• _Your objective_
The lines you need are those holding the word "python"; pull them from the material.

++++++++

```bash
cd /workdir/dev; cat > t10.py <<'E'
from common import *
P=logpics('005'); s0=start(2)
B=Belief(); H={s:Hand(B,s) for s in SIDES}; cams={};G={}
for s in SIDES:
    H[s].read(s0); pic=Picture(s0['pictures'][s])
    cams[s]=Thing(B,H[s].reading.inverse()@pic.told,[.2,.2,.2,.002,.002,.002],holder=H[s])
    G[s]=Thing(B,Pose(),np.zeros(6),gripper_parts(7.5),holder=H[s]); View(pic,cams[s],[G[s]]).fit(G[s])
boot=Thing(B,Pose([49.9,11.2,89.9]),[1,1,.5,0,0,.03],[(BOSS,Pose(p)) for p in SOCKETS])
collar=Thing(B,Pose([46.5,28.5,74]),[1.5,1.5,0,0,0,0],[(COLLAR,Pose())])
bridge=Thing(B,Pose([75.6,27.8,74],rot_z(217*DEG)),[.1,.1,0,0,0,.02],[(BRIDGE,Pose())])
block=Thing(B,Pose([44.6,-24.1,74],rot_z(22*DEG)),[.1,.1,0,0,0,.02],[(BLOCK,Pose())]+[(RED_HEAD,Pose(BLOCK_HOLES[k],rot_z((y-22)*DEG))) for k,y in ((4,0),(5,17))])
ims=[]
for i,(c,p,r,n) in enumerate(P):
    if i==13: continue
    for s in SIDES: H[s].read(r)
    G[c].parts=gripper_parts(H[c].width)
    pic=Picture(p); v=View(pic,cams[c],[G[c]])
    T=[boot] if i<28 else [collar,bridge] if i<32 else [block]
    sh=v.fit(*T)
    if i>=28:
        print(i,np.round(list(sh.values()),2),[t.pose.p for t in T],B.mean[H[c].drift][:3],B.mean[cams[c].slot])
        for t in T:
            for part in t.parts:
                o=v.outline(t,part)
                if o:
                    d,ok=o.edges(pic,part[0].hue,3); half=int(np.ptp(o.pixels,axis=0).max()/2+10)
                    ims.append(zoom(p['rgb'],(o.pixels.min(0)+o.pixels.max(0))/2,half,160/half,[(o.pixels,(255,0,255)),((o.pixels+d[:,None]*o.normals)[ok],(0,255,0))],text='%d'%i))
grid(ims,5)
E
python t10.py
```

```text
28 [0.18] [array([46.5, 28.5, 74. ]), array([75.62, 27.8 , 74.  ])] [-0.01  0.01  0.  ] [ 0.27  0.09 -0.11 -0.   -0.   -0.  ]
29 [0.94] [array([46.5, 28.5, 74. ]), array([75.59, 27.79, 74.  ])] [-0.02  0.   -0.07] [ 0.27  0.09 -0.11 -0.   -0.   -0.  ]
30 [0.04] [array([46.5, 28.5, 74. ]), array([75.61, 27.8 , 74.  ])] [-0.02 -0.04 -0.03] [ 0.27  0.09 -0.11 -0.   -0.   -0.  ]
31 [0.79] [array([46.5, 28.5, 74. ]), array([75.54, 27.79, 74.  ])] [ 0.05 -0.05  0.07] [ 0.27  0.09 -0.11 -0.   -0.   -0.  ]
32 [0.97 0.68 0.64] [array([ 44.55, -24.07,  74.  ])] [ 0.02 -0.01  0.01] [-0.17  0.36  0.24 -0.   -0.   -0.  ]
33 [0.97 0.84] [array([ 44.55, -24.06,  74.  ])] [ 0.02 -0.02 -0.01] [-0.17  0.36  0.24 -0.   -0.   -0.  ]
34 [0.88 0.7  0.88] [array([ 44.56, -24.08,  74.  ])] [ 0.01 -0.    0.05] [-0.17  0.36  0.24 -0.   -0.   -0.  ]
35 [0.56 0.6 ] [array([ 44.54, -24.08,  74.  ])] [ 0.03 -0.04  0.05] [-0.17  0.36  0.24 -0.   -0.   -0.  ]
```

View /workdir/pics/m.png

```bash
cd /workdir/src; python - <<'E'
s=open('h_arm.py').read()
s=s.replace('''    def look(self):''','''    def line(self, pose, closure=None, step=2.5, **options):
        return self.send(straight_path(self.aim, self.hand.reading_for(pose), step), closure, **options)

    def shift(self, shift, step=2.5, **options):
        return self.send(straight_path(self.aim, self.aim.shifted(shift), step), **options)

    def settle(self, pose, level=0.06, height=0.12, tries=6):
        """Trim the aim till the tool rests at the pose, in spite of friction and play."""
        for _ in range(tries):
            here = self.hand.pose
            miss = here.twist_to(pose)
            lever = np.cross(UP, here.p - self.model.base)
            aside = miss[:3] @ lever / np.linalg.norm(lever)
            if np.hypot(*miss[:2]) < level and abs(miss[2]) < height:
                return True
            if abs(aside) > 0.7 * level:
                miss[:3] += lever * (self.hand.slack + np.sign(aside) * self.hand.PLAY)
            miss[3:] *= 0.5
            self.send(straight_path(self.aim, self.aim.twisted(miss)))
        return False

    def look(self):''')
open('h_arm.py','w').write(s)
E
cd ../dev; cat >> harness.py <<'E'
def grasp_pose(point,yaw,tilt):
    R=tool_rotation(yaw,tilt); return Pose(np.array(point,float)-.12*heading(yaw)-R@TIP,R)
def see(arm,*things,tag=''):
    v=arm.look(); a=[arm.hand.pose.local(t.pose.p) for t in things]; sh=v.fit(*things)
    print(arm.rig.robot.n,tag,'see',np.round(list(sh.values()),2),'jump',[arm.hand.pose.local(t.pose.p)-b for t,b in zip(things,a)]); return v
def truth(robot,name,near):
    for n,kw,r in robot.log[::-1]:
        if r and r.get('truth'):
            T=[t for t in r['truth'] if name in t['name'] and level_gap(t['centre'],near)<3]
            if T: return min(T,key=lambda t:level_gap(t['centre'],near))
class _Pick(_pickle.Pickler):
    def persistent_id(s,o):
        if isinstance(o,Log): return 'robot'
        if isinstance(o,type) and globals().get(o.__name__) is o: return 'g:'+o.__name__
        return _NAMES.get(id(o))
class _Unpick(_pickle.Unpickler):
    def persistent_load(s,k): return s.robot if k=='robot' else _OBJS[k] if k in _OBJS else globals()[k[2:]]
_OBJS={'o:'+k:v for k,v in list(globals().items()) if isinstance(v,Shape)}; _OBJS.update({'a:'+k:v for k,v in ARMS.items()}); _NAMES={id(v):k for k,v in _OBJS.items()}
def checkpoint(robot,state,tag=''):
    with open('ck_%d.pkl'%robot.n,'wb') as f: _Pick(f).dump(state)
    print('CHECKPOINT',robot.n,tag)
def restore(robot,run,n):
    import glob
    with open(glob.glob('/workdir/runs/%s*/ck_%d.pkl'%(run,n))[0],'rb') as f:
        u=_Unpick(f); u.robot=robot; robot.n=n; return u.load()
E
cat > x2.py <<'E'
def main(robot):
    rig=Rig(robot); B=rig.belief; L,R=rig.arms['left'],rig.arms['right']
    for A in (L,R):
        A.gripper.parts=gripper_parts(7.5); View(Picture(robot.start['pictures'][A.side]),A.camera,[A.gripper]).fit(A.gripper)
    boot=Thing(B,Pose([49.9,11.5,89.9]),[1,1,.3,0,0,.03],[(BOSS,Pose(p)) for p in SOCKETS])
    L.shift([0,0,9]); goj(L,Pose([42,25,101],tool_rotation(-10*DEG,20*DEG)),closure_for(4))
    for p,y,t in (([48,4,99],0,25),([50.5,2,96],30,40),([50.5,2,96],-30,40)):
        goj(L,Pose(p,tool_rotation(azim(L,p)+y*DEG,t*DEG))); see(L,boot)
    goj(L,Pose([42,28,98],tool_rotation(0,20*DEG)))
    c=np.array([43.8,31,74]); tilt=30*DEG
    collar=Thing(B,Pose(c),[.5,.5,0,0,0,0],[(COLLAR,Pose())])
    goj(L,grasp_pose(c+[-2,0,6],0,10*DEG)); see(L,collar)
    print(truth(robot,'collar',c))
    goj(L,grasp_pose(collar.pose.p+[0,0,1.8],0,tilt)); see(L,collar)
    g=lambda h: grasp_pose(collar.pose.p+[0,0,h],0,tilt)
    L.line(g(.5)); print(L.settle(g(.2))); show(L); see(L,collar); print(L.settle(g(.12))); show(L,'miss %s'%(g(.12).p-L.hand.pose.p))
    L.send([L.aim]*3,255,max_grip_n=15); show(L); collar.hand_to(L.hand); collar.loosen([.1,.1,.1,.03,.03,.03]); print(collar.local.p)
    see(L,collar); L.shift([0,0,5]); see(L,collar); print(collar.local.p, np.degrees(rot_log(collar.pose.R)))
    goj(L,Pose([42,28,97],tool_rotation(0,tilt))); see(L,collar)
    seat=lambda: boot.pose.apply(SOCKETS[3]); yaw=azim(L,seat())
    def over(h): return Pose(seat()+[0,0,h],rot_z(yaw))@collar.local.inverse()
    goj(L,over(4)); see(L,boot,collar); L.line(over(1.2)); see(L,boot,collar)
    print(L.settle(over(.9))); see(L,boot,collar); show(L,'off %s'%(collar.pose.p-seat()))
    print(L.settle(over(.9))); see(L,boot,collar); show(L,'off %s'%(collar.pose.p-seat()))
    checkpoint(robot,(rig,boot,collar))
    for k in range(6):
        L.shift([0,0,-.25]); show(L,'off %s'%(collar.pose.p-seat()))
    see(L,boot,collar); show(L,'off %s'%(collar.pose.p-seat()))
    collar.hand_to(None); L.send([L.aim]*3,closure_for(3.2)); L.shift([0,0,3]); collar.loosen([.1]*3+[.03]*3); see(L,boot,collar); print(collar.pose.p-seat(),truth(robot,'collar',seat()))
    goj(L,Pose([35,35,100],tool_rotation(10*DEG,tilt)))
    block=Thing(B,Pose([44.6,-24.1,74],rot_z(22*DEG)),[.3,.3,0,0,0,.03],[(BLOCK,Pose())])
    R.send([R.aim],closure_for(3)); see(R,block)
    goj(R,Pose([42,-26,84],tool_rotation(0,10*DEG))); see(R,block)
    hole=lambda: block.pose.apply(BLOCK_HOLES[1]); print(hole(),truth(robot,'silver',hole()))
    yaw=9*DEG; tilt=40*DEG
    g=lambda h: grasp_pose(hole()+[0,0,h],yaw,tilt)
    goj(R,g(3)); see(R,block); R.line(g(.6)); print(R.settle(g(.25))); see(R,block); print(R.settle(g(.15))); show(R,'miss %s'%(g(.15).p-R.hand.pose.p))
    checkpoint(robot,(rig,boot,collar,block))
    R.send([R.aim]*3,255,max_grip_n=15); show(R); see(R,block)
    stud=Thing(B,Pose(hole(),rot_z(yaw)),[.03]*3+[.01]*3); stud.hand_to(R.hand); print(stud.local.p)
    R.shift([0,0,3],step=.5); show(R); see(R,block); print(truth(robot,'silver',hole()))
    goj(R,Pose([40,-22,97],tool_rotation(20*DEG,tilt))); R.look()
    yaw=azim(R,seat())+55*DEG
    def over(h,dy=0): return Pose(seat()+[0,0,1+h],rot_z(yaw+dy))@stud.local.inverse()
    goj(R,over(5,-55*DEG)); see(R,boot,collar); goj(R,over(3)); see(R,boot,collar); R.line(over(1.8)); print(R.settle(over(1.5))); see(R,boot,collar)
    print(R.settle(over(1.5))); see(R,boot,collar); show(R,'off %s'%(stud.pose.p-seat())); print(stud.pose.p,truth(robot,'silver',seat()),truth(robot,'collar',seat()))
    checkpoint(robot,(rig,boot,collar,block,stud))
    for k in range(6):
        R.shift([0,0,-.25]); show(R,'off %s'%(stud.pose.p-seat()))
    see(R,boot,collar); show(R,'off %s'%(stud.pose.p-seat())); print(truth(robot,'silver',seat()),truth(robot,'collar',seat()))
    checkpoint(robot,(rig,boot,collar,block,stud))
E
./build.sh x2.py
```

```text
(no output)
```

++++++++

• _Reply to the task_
python t10.py
cd /workdir/src; python - <<'E'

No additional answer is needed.